Beberapa tahun belakangan ini, salah satu topik yang paling sering bikin heboh dunia pendidikan kita adalah sistem zonasi sekolah. Aturan ini, yang intinya memprioritaskan calon siswa berdasarkan jarak rumah ke sekolah, digadang-gadang sebagai solusi pemerataan pendidikan. Tujuannya mulia: biar nggak ada lagi sekolah favorit yang cuma diisi anak-anak dari kalangan tertentu, dan biar semua sekolah punya kesempatan yang sama untuk maju. Tapi, di lapangan, kok ya sering banget muncul masalah dan kontroversi? Jadi, sebenarnya, sistem zonasi ini solusi atau justru menciptakan masalah baru?
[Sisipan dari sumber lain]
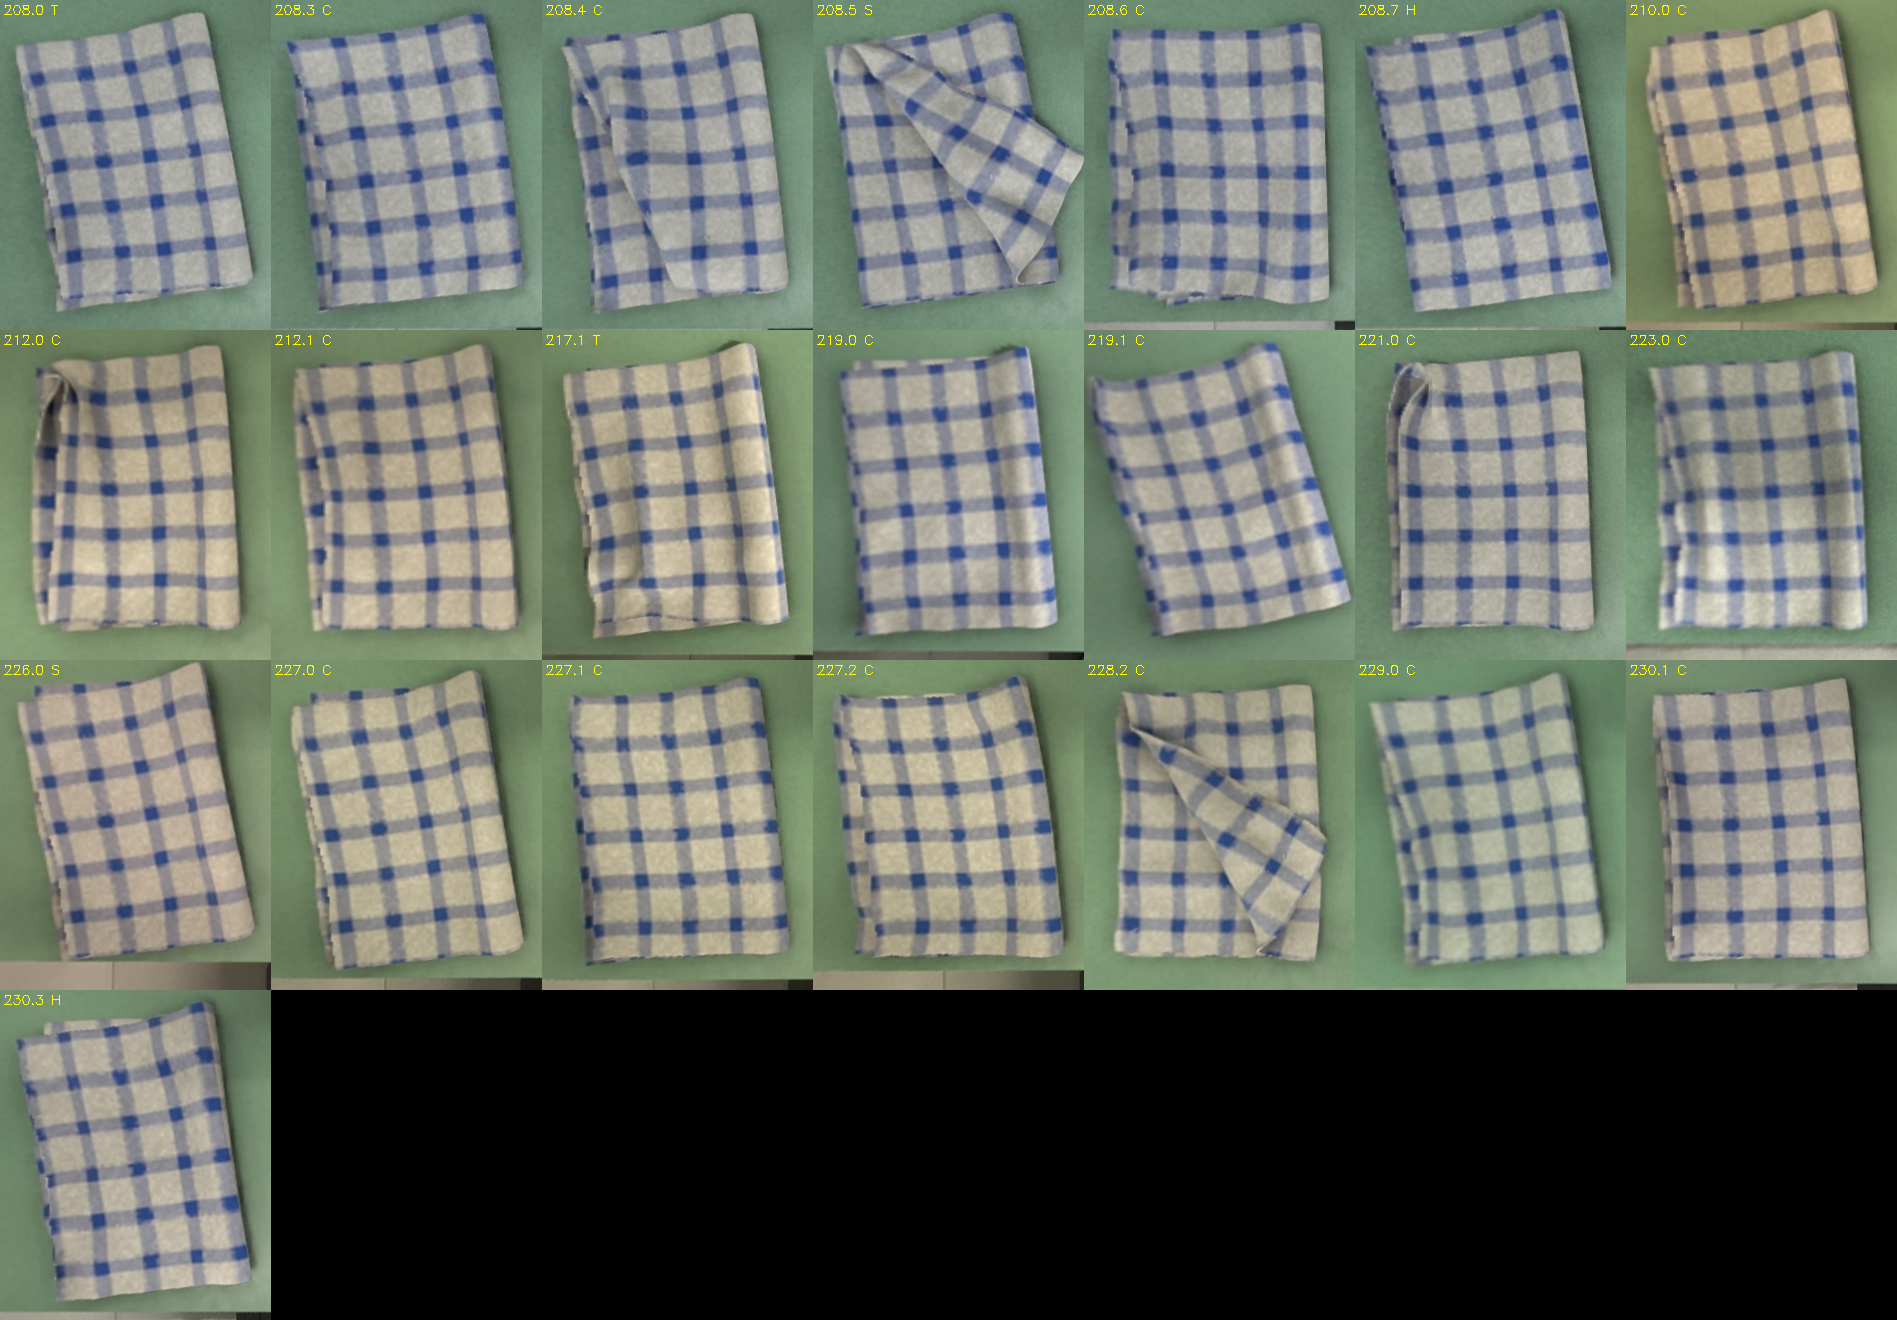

Awalnya, gagasan di balik sistem zonasi itu memang sangat idealis. Di banyak daerah, sekolah-sekolah unggulan seringkali hanya bisa diakses oleh siswa-siswa yang punya nilai tinggi atau dari keluarga mampu yang bisa membayar les mahal. Akibatnya, sekolah lain jadi "terbuang" dan kualitasnya makin merosot. Ketimpangan ini bikin jurang pemisah antar siswa makin lebar. Dengan zonasi, pemerintah ingin menciptakan pemerataan pendidikan yang lebih adil. Setiap anak punya hak belajar di sekolah terdekatnya, tanpa harus bersaing nilai atau berebut kursi.
Manfaat idealnya adalah: pertama, bisa mengurangi fenomena sekolah favorit dan non-favorit. Semua sekolah diharapkan punya siswa dengan latar belakang akademik yang beragam, sehingga tidak ada lagi stigma "sekolah buangan". Kedua, ini bisa mengurangi biaya dan waktu perjalanan siswa ke sekolah. Anak-anak jadi bisa jalan kaki atau naik sepeda, lebih dekat, lebih hemat, dan mengurangi kemacetan. Ketiga, ini mendorong orang tua untuk berpartisipasi aktif dalam memajukan sekolah di lingkungan terdekat mereka, karena toh anak-anak mereka akan bersekolah di sana.